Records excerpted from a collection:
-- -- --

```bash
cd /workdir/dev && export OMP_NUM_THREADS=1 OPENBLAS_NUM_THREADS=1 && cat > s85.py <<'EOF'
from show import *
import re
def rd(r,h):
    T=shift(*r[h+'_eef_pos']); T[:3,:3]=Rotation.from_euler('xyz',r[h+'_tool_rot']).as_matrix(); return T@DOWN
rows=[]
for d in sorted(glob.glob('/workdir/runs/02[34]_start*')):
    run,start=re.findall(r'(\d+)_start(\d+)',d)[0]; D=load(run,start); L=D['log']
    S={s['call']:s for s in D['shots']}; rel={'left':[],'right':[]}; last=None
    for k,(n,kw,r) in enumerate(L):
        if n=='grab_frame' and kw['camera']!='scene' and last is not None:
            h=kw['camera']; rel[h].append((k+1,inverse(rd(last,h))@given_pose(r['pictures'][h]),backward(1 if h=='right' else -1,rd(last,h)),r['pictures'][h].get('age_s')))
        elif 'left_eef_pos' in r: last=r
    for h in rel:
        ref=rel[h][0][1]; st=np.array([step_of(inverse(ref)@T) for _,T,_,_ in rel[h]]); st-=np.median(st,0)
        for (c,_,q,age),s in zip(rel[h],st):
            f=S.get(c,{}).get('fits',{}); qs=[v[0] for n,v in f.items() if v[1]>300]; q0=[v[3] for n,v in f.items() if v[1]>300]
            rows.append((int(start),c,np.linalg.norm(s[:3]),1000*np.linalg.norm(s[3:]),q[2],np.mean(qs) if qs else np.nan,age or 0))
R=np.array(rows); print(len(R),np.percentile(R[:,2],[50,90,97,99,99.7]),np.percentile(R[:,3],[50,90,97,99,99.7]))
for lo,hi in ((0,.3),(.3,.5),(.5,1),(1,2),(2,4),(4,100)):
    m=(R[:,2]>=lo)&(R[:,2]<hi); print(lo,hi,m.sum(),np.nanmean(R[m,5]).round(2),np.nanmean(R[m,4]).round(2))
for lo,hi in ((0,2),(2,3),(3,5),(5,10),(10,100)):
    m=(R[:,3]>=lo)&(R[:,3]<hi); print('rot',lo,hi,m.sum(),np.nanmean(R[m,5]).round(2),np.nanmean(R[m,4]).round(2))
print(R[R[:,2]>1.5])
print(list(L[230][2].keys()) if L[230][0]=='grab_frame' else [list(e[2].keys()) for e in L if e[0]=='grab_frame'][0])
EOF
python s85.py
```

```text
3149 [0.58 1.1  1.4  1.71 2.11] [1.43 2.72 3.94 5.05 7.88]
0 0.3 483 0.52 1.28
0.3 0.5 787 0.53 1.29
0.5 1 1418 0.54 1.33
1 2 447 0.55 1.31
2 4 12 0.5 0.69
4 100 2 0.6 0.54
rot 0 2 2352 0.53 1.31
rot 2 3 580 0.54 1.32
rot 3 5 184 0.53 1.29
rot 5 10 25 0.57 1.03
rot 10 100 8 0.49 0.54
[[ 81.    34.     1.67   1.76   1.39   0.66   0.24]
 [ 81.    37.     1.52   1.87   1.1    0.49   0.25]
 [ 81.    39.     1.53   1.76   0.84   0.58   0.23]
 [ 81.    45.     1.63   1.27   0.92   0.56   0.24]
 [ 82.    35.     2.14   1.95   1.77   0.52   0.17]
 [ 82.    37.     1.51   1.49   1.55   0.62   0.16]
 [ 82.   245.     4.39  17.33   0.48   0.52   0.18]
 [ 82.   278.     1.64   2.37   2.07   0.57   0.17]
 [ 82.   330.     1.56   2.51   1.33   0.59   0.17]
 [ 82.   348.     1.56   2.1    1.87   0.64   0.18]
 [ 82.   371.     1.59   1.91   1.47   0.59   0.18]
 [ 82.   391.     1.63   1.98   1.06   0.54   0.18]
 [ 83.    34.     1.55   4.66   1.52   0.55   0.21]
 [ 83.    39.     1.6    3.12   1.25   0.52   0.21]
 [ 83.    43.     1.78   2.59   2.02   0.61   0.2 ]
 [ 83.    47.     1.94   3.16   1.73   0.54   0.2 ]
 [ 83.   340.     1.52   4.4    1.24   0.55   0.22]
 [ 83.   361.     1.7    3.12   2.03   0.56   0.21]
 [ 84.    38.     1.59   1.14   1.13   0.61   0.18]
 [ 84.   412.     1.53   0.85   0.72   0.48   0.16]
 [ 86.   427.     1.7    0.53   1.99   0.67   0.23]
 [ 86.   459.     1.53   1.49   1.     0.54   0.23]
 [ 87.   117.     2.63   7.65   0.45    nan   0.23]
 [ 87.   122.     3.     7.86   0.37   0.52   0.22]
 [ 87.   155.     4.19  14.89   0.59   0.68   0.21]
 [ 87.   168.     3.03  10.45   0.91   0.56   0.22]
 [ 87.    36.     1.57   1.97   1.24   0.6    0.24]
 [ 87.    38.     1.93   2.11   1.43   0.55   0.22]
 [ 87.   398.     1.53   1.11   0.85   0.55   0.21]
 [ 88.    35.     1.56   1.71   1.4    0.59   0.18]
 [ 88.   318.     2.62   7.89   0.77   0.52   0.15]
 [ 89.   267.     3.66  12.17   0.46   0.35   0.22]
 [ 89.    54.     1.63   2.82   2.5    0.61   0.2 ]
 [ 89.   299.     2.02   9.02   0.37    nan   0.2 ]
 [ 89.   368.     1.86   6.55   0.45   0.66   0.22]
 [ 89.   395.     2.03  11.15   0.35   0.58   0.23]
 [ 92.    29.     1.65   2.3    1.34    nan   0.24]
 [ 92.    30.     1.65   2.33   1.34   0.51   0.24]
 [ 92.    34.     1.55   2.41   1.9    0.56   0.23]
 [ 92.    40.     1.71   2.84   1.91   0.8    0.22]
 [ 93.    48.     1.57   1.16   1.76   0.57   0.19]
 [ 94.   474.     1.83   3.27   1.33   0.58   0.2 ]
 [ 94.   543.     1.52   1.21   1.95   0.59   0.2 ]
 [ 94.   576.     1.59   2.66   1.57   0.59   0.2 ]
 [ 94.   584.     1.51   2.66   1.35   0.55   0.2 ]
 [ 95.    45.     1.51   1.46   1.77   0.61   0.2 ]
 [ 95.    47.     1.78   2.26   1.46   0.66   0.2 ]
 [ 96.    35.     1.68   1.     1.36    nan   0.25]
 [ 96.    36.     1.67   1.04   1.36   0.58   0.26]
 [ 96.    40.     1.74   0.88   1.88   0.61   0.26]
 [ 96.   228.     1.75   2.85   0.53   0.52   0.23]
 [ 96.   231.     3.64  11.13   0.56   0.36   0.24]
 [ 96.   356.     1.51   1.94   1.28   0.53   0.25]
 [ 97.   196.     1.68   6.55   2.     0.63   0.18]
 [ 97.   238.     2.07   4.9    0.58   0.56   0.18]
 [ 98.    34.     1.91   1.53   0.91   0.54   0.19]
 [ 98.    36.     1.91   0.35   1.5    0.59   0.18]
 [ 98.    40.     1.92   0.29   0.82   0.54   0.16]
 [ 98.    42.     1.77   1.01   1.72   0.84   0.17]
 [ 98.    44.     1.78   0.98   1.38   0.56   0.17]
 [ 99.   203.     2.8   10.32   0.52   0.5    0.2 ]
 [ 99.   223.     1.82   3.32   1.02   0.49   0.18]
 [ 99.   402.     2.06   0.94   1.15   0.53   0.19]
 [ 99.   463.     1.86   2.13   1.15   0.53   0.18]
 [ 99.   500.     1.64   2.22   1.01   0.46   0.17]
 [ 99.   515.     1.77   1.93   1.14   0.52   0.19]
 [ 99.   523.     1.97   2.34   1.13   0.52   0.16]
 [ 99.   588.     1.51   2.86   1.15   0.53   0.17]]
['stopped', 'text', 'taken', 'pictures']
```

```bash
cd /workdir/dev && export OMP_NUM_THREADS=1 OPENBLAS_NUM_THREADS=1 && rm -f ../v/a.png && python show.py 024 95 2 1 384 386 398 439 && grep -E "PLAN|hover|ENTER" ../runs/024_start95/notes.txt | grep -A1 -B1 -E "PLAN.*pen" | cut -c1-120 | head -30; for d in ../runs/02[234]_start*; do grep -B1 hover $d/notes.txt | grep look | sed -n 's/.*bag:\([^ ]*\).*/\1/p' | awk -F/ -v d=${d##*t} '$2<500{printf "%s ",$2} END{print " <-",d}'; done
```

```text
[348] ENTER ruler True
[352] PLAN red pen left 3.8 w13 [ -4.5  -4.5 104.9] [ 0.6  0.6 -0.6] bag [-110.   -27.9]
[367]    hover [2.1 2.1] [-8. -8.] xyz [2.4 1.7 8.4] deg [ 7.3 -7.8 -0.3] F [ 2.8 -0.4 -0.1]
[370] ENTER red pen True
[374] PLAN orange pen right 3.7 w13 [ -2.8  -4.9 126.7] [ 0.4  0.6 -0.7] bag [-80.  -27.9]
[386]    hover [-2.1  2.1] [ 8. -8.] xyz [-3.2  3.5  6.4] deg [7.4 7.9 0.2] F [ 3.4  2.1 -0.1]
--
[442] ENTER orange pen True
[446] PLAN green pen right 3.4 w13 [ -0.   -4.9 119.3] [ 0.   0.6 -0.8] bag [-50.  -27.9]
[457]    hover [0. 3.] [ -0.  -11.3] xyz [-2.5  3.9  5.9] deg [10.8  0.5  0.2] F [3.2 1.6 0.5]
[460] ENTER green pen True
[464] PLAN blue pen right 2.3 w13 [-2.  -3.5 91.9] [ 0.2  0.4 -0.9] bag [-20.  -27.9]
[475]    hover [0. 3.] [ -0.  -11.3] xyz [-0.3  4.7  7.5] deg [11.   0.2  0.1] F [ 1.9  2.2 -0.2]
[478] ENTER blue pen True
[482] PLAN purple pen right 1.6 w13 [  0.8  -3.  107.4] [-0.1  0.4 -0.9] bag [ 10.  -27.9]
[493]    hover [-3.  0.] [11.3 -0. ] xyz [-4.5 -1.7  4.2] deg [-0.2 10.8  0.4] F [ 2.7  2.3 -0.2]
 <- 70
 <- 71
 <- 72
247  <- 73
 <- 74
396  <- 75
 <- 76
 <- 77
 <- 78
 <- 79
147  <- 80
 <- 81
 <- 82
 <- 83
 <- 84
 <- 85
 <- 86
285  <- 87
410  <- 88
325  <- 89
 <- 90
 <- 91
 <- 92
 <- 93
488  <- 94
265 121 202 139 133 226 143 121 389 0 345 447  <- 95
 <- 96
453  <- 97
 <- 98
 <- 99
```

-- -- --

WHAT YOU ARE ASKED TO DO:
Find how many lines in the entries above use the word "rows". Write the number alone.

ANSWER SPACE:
3